The primary motive for the expansion of state farms was the desire to reverse the drop in food production that has continued since the revolution. After the 1975 land reform, peasants began withholding grain from the market to drive up prices because government price-control measures had created shortages of consumer items such as coffee, cooking oil, salt, and sugar. Additionally, increased peasant consumption caused shortages of food items such as teff, wheat, corn, and other grains in urban areas. The problem became so serious that Mengistu Haile Mariam, the chairman of the Derg, lashed out against the peasantry on the occasion of the fourth anniversary of military rule in September 1978, criticizing them for their capitalist mentality and their petit bourgeois tendencies. Mengistu and his advisers believed that state farms would produce grain for urban areas and raw materials for domestic industry and would also increase production of cash crops such as coffee to generate badly needed foreign exchange. Accordingly, state farms received a large share of the country's resources for agriculture; from 1982 to 1990, this totaled about 43% of the government's agricultural investment. In 1983 state farms received 76% of the total allocation of chemical fertilizers, 95% of the improved seeds, and 81% of agricultural credit. In terms of subsidies, between 1982/83 and 1985/86 the various state farm corporations received more than 90 million Birr in direct subsidies. Despite the emphasis on state farms, state farm production accounted for only 6% of total agricultural output in 1987 (although meeting 65% of urban needs), leaving peasant farmers responsible for over 90% of production.
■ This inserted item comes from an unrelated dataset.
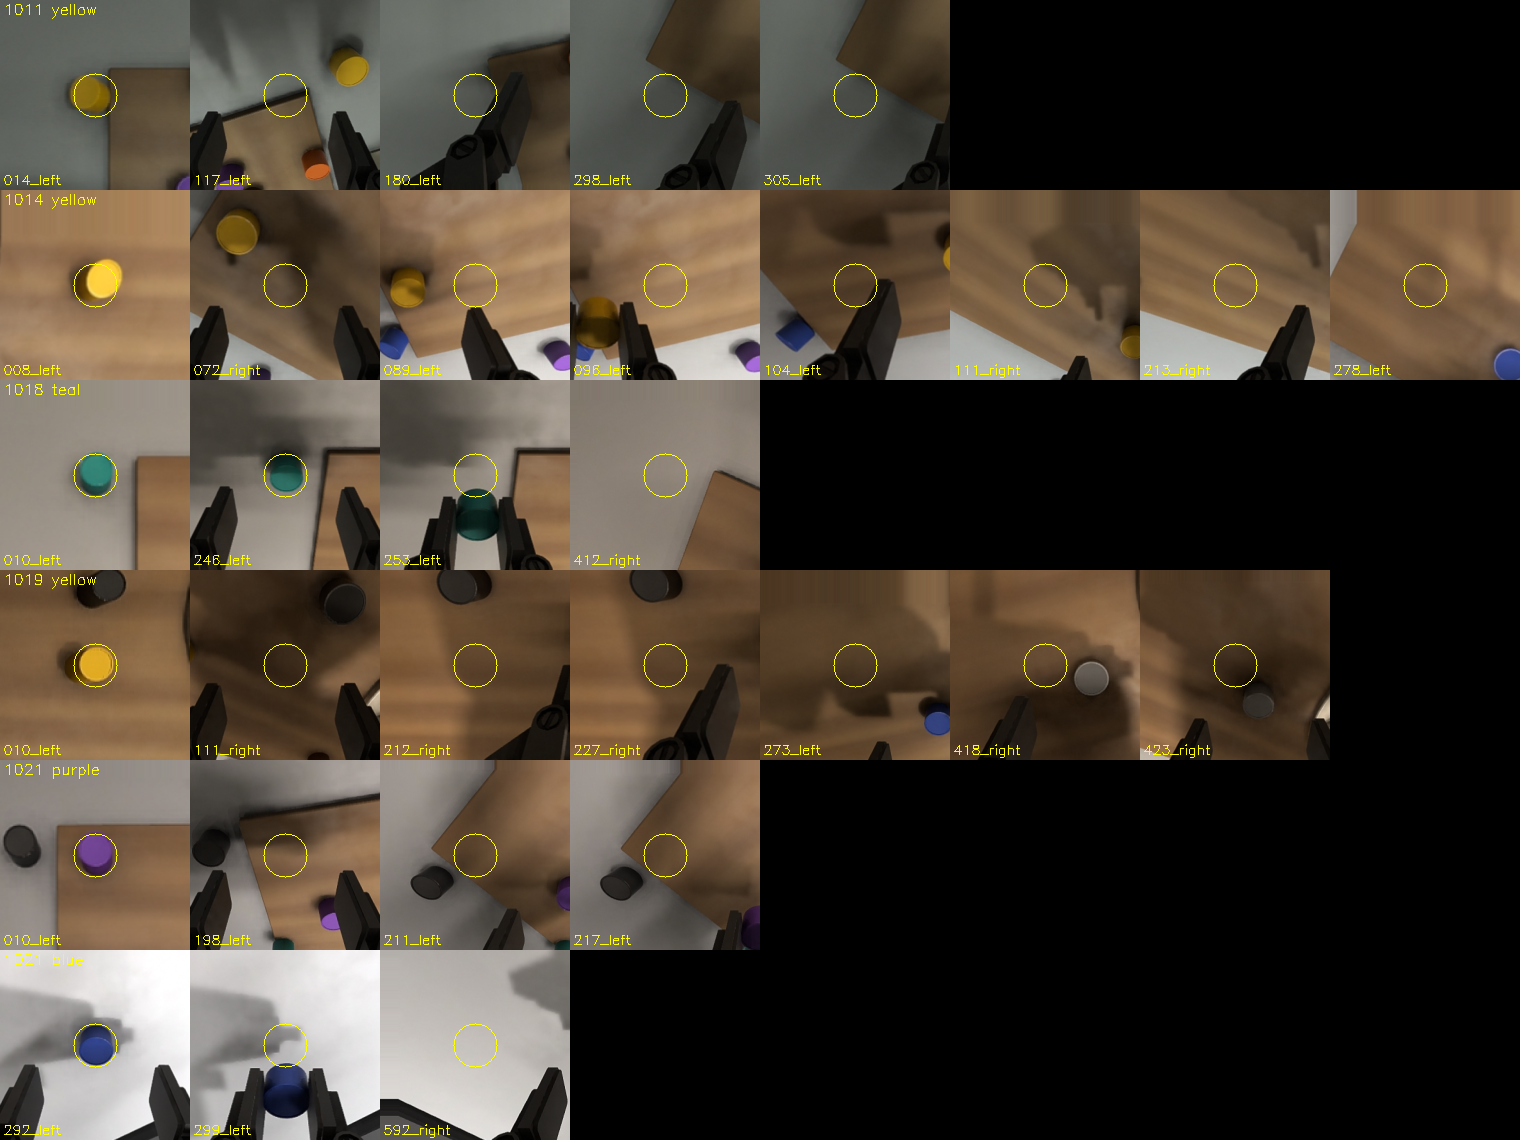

===Resettlement and villagization===

The policy of encouraging voluntary resettlement went back to 1958, when the government established the first known planned resettlement in Sidamo. Shortly after the 1974 revolution, it became Derg policy to accelerate resettlement. By 1986 the government had resettled more than 600,000 people to three settlement areas. After a brief halt to the program in response to international pressure, the program resumed in 1987. Western donors and governments expressed fears that the resettlement plans would strain the country's finances, would depopulate areas of resistance, would weaken the guerrillas' support base and deny them access to recruits, would violate human rights through lack of medical attention. Although many of these charges were valid, some criticisms may have been unfounded.

In 1985 the government initiated a new relocation program known as "villagization". The objectives of the program, which grouped scattered farming communities throughout the country into small village clusters, were to promote rational land use; conserve resources; provide access to clean water and to health and education services; and strengthen security. Government guidelines stipulated that villages were to house 200 to 300 households. By March 1986, about 4.6 million people in Shewa, Arsi, and Harerge had been relocated into more than 4,500 villages. Although the government had villagized about 13 million people by 1989, international criticism, deteriorating security conditions, and lack of resources doomed the plan to failure.

Opponents of villagization argued that the scheme was disruptive to agricultural production because the government moved many farmers during the planting and harvesting seasons. There also was concern that villagization could have a negative impact on fragile local resources, particularly on water and grazing land; accelerate the spread of communicable diseases; and increase problems with plant pests and diseases. In early 1990, the government essentially abandoned villagization when it announced new economic policies that called for free-market reforms and a relaxation of centralized planning.